The oil major and its joint venture partner Brightmark LLC, a waste solutions manager, will build another 10 facilities to produce dairy biomethane to fuel long-haul trucks, according to the companies. They’re already developing 28 plants in seven states, with the first set to begin production this year.
The push comes as oil and gas producers face increasing pressure to show a roadmap to become more green. So-called renewable natural gas is produced from methane, the second-largest contributor to climate change. The technology for capturing methane from farms, landfills and other sites has been around for years, and is starting to gain traction as cities and businesses look for ways to curb emissions. Chevron and other oil companies say the fuel is a net positive in the battle against global warming, but critics argue it’s just a crutch to keep fossil fuels in the mix.

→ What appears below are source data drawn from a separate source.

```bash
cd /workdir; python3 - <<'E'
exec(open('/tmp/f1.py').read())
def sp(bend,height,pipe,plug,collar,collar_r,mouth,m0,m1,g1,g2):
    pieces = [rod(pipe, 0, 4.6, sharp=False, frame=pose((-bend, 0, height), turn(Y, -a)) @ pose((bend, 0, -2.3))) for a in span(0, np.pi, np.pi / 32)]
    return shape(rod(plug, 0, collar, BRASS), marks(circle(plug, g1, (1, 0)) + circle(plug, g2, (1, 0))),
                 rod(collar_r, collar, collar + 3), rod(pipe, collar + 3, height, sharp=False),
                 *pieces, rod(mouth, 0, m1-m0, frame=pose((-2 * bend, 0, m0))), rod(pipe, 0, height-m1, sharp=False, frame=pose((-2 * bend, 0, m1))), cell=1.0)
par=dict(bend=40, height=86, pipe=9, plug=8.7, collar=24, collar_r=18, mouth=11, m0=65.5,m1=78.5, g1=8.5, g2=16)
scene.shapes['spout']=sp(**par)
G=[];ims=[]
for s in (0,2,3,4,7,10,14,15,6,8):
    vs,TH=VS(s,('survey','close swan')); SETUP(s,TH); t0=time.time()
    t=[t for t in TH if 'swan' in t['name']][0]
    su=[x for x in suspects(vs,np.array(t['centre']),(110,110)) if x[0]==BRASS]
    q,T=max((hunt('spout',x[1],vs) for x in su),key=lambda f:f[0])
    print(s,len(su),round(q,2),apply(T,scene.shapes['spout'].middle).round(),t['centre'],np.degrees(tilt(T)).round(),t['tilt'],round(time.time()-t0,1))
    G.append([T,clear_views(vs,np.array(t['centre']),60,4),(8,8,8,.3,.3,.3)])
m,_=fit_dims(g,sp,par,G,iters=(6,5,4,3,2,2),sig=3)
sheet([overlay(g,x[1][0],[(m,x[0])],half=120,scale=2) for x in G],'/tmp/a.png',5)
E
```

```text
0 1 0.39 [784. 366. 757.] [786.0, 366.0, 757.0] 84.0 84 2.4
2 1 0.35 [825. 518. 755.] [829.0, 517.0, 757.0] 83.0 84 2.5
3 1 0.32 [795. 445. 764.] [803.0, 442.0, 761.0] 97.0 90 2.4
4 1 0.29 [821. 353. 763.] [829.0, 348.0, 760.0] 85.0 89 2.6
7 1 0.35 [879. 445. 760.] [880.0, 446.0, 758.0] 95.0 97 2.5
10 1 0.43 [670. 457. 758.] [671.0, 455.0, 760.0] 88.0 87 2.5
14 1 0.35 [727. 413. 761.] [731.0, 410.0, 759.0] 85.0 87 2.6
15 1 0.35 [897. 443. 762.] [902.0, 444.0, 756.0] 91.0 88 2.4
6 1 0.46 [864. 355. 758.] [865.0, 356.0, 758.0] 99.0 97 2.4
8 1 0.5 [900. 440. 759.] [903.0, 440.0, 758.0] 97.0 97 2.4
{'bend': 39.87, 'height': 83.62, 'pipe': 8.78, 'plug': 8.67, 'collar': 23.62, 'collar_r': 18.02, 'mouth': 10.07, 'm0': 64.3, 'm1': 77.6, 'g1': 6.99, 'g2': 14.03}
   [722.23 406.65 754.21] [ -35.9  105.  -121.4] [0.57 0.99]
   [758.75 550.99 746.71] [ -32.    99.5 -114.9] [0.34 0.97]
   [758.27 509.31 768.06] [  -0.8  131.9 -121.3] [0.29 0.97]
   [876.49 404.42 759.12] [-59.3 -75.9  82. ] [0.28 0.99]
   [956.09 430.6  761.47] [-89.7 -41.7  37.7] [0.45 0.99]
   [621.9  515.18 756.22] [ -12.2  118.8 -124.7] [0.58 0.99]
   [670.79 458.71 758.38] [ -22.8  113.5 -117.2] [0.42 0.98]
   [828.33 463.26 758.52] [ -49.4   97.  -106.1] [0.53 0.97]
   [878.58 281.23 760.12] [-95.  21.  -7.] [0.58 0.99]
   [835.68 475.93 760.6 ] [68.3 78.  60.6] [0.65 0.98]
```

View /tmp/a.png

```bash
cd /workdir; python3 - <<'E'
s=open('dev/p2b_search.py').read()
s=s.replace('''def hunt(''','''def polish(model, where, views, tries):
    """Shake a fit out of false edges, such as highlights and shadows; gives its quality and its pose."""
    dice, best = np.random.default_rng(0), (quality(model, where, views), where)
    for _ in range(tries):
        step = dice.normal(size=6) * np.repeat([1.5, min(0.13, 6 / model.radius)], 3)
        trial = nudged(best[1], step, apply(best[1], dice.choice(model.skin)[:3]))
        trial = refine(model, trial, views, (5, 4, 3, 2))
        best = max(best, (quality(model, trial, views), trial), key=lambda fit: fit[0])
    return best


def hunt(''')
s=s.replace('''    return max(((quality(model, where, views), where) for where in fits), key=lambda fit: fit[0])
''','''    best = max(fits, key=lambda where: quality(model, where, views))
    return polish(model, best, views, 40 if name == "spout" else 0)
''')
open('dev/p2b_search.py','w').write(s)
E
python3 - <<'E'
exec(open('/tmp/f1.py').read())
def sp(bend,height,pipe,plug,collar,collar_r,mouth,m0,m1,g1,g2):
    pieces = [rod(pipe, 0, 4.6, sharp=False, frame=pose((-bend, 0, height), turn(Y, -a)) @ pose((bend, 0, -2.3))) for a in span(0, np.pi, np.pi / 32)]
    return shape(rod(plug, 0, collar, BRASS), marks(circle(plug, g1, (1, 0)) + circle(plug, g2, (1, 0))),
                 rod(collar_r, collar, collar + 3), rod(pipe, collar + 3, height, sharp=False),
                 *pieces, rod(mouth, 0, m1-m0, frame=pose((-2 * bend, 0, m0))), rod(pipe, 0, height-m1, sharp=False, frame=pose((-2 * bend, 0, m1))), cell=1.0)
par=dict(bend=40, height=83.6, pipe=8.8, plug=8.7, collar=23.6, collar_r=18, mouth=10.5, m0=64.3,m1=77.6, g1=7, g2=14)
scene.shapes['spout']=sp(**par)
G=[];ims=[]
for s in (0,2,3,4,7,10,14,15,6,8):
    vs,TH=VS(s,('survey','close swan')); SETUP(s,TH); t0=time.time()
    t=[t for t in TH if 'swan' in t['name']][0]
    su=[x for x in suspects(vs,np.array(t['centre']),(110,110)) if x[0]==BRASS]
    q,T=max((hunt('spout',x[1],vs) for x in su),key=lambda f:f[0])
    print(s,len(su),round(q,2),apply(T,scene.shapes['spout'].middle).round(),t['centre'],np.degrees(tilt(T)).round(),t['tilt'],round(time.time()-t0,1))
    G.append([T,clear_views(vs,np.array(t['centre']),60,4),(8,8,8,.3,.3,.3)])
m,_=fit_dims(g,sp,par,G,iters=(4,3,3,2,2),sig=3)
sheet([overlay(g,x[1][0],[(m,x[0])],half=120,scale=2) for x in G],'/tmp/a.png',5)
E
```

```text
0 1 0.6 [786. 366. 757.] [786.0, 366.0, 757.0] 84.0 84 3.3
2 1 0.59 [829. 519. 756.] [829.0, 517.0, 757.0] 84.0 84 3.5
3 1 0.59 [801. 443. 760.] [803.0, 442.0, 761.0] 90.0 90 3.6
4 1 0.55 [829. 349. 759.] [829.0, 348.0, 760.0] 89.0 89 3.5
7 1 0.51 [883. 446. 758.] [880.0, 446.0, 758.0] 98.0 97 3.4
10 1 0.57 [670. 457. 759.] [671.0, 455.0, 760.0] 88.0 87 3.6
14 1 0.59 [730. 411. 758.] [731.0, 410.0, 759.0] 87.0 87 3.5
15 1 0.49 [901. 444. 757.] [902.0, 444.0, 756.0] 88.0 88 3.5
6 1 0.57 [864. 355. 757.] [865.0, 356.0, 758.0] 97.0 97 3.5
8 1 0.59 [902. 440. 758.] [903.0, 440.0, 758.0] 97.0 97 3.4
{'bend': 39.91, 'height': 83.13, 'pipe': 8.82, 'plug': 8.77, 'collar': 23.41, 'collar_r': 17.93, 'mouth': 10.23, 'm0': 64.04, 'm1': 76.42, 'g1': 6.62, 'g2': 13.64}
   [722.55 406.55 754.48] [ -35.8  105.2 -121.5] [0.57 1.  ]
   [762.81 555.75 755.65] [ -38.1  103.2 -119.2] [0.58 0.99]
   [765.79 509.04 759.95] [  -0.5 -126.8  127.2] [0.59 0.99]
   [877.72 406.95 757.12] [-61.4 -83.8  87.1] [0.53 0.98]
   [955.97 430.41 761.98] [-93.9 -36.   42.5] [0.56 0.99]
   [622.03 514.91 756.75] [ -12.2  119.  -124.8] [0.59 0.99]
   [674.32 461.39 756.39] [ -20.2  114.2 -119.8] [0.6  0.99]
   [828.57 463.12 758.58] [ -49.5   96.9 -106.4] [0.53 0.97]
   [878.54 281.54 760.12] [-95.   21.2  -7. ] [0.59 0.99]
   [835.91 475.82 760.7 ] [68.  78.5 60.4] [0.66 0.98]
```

“We believe this is a good solution for lower carbon transportation fuels,” Andy Walz, president of Chevron’s Americas fuels & lubricants, said by phone. “We think we can influence” trucking fleets to switch.
Chevron and Brightmark declined to discuss the cost of their Brightmark RNG Holdings joint venture.
The average cost to build a renewable gas facility has been about $17 million in the past but that’s been increasing and many now $30 million, says Matt Tomich, president of industry group Energy Vision.